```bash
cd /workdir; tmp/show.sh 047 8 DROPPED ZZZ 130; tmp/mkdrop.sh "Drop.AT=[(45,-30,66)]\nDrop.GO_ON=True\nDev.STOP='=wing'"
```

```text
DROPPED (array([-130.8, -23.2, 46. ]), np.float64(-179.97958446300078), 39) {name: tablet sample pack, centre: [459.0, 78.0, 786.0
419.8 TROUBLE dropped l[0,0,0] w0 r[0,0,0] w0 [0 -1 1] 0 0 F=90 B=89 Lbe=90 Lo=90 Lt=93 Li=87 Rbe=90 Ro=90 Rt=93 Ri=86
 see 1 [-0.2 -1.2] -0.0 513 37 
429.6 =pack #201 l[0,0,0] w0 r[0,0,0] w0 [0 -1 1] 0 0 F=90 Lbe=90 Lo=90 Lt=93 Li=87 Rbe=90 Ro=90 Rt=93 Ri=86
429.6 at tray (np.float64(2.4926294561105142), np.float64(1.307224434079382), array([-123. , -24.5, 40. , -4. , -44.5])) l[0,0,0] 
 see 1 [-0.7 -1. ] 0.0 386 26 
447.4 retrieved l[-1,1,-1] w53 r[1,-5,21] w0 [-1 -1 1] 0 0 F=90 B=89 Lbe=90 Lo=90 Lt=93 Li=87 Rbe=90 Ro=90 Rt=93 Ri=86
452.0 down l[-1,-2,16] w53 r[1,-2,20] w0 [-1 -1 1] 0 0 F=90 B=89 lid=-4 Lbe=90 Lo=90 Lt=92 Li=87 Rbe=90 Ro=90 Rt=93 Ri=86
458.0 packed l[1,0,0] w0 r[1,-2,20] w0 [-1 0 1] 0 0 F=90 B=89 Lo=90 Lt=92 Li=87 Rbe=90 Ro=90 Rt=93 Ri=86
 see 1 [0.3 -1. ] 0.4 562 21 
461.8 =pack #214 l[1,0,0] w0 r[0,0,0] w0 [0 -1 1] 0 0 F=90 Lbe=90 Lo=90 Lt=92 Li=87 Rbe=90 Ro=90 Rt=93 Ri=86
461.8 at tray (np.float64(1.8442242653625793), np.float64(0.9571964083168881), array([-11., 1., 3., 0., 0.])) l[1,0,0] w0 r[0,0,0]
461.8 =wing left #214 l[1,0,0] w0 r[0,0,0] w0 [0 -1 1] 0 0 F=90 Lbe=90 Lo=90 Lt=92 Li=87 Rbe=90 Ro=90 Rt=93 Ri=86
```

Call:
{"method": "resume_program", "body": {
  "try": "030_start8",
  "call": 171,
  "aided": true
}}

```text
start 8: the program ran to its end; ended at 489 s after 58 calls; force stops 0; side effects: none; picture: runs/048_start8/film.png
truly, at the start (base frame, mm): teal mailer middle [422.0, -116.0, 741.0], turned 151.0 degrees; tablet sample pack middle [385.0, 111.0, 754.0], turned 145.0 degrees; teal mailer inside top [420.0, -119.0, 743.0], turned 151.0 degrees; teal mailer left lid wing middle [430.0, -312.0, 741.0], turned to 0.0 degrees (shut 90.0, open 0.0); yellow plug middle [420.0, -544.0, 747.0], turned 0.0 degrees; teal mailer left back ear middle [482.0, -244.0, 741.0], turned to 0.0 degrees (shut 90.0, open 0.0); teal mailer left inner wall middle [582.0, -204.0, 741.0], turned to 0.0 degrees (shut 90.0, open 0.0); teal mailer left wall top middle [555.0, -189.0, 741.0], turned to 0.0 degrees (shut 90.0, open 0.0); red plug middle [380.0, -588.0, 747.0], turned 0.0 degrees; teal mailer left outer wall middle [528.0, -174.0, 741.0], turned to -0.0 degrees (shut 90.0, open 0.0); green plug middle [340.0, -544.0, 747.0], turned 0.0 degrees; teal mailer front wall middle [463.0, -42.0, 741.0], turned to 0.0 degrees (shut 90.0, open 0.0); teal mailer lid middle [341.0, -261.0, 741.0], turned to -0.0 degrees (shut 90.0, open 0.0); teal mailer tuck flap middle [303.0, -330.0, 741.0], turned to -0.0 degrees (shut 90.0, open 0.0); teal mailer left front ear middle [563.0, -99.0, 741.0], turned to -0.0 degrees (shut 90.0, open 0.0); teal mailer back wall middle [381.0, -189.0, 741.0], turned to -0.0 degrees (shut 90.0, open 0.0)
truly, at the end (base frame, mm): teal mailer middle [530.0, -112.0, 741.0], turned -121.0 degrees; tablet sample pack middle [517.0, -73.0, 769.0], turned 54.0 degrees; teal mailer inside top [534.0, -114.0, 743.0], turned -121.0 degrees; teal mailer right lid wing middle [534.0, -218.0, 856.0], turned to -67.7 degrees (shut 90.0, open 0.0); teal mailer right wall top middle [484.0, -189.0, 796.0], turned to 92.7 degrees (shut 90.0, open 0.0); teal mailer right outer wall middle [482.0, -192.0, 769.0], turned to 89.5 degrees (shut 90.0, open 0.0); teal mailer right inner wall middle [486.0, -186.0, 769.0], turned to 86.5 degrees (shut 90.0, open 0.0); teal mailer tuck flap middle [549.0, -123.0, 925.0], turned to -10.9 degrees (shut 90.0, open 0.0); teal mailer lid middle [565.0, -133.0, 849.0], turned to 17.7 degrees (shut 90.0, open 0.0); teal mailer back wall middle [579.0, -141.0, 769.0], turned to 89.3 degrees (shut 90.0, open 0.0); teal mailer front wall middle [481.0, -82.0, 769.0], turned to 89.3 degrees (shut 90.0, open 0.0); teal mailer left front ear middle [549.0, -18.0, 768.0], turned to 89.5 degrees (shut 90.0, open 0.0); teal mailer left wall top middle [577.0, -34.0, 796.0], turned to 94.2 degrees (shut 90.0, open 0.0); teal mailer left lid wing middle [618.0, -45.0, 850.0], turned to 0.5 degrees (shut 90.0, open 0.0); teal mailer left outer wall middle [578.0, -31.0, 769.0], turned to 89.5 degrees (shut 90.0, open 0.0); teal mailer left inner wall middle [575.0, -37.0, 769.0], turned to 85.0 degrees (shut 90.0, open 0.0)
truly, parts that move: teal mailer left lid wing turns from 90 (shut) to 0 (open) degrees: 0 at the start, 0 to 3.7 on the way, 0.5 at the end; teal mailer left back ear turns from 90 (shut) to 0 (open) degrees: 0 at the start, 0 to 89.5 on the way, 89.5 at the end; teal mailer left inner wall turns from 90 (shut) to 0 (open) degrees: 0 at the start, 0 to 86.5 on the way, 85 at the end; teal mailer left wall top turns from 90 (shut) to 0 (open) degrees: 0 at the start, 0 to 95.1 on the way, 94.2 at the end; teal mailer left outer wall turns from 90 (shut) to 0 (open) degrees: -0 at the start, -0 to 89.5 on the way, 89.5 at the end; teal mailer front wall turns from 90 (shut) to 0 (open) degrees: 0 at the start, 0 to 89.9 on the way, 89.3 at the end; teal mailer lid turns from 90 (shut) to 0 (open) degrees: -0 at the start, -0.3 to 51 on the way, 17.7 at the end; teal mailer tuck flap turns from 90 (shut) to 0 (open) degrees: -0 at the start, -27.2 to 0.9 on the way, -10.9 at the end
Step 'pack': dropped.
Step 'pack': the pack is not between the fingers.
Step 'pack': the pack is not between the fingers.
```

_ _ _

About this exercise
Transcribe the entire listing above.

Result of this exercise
```bash
cd /workdir; tmp/show.sh 047 8 DROPPED ZZZ 130; tmp/mkdrop.sh "Drop.AT=[(45,-30,66)]\nDrop.GO_ON=True\nDev.STOP='=wing'"
```

```text
DROPPED (array([-130.8, -23.2, 46. ]), np.float64(-179.97958446300078), 39) {name: tablet sample pack, centre: [459.0, 78.0, 786.0
419.8 TROUBLE dropped l[0,0,0] w0 r[0,0,0] w0 [0 -1 1] 0 0 F=90 B=89 Lbe=90 Lo=90 Lt=93 Li=87 Rbe=90 Ro=90 Rt=93 Ri=86
 see 1 [-0.2 -1.2] -0.0 513 37 
429.6 =pack #201 l[0,0,0] w0 r[0,0,0] w0 [0 -1 1] 0 0 F=90 Lbe=90 Lo=90 Lt=93 Li=87 Rbe=90 Ro=90 Rt=93 Ri=86
429.6 at tray (np.float64(2.4926294561105142), np.float64(1.307224434079382), array([-123. , -24.5, 40. , -4. , -44.5])) l[0,0,0] 
 see 1 [-0.7 -1. ] 0.0 386 26 
447.4 retrieved l[-1,1,-1] w53 r[1,-5,21] w0 [-1 -1 1] 0 0 F=90 B=89 Lbe=90 Lo=90 Lt=93 Li=87 Rbe=90 Ro=90 Rt=93 Ri=86
452.0 down l[-1,-2,16] w53 r[1,-2,20] w0 [-1 -1 1] 0 0 F=90 B=89 lid=-4 Lbe=90 Lo=90 Lt=92 Li=87 Rbe=90 Ro=90 Rt=93 Ri=86
458.0 packed l[1,0,0] w0 r[1,-2,20] w0 [-1 0 1] 0 0 F=90 B=89 Lo=90 Lt=92 Li=87 Rbe=90 Ro=90 Rt=93 Ri=86
 see 1 [0.3 -1. ] 0.4 562 21 
461.8 =pack #214 l[1,0,0] w0 r[0,0,0] w0 [0 -1 1] 0 0 F=90 Lbe=90 Lo=90 Lt=92 Li=87 Rbe=90 Ro=90 Rt=93 Ri=86
461.8 at tray (np.float64(1.8442242653625793), np.float64(0.9571964083168881), array([-11., 1., 3., 0., 0.])) l[1,0,0] w0 r[0,0,0]
461.8 =wing left #214 l[1,0,0] w0 r[0,0,0] w0 [0 -1 1] 0 0 F=90 Lbe=90 Lo=90 Lt=92 Li=87 Rbe=90 Ro=90 Rt=93 Ri=86
```

Call:
{"method": "resume_program", "body": {
  "try": "030_start8",
  "call": 171,
  "aided": true
}}

```text
start 8: the program ran to its end; ended at 489 s after 58 calls; force stops 0; side effects: none; picture: runs/048_start8/film.png
truly, at the start (base frame, mm): teal mailer middle [422.0, -116.0, 741.0], turned 151.0 degrees; tablet sample pack middle [385.0, 111.0, 754.0], turned 145.0 degrees; teal mailer inside top [420.0, -119.0, 743.0], turned 151.0 degrees; teal mailer left lid wing middle [430.0, -312.0, 741.0], turned to 0.0 degrees (shut 90.0, open 0.0); yellow plug middle [420.0, -544.0, 747.0], turned 0.0 degrees; teal mailer left back ear middle [482.0, -244.0, 741.0], turned to 0.0 degrees (shut 90.0, open 0.0); teal mailer left inner wall middle [582.0, -204.0, 741.0], turned to 0.0 degrees (shut 90.0, open 0.0); teal mailer left wall top middle [555.0, -189.0, 741.0], turned to 0.0 degrees (shut 90.0, open 0.0); red plug middle [380.0, -588.0, 747.0], turned 0.0 degrees; teal mailer left outer wall middle [528.0, -174.0, 741.0], turned to -0.0 degrees (shut 90.0, open 0.0); green plug middle [340.0, -544.0, 747.0], turned 0.0 degrees; teal mailer front wall middle [463.0, -42.0, 741.0], turned to 0.0 degrees (shut 90.0, open 0.0); teal mailer lid middle [341.0, -261.0, 741.0], turned to -0.0 degrees (shut 90.0, open 0.0); teal mailer tuck flap middle [303.0, -330.0, 741.0], turned to -0.0 degrees (shut 90.0, open 0.0); teal mailer left front ear middle [563.0, -99.0, 741.0], turned to -0.0 degrees (shut 90.0, open 0.0); teal mailer back wall middle [381.0, -189.0, 741.0], turned to -0.0 degrees (shut 90.0, open 0.0)
truly, at the end (base frame, mm): teal mailer middle [530.0, -112.0, 741.0], turned -121.0 degrees; tablet sample pack middle [517.0, -73.0, 769.0], turned 54.0 degrees; teal mailer inside top [534.0, -114.0, 743.0], turned -121.0 degrees; teal mailer right lid wing middle [534.0, -218.0, 856.0], turned to -67.7 degrees (shut 90.0, open 0.0); teal mailer right wall top middle [484.0, -189.0, 796.0], turned to 92.7 degrees (shut 90.0, open 0.0); teal mailer right outer wall middle [482.0, -192.0, 769.0], turned to 89.5 degrees (shut 90.0, open 0.0); teal mailer right inner wall middle [486.0, -186.0, 769.0], turned to 86.5 degrees (shut 90.0, open 0.0); teal mailer tuck flap middle [549.0, -123.0, 925.0], turned to -10.9 degrees (shut 90.0, open 0.0); teal mailer lid middle [565.0, -133.0, 849.0], turned to 17.7 degrees (shut 90.0, open 0.0); teal mailer back wall middle [579.0, -141.0, 769.0], turned to 89.3 degrees (shut 90.0, open 0.0); teal mailer front wall middle [481.0, -82.0, 769.0], turned to 89.3 degrees (shut 90.0, open 0.0); teal mailer left front ear middle [549.0, -18.0, 768.0], turned to 89.5 degrees (shut 90.0, open 0.0); teal mailer left wall top middle [577.0, -34.0, 796.0], turned to 94.2 degrees (shut 90.0, open 0.0); teal mailer left lid wing middle [618.0, -45.0, 850.0], turned to 0.5 degrees (shut 90.0, open 0.0); teal mailer left outer wall middle [578.0, -31.0, 769.0], turned to 89.5 degrees (shut 90.0, open 0.0); teal mailer left inner wall middle [575.0, -37.0, 769.0], turned to 85.0 degrees (shut 90.0, open 0.0)
truly, parts that move: teal mailer left lid wing turns from 90 (shut) to 0 (open) degrees: 0 at the start, 0 to 3.7 on the way, 0.5 at the end; teal mailer left back ear turns from 90 (shut) to 0 (open) degrees: 0 at the start, 0 to 89.5 on the way, 89.5 at the end; teal mailer left inner wall turns from 90 (shut) to 0 (open) degrees: 0 at the start, 0 to 86.5 on the way, 85 at the end; teal mailer left wall top turns from 90 (shut) to 0 (open) degrees: 0 at the start, 0 to 95.1 on the way, 94.2 at the end; teal mailer left outer wall turns from 90 (shut) to 0 (open) degrees: -0 at the start, -0 to 89.5 on the way, 89.5 at the end; teal mailer front wall turns from 90 (shut) to 0 (open) degrees: 0 at the start, 0 to 89.9 on the way, 89.3 at the end; teal mailer lid turns from 90 (shut) to 0 (open) degrees: -0 at the start, -0.3 to 51 on the way, 17.7 at the end; teal mailer tuck flap turns from 90 (shut) to 0 (open) degrees: -0 at the start, -27.2 to 0.9 on the way, -10.9 at the end
Step 'pack': dropped.
Step 'pack': the pack is not between the fingers.
Step 'pack': the pack is not between the fingers.
```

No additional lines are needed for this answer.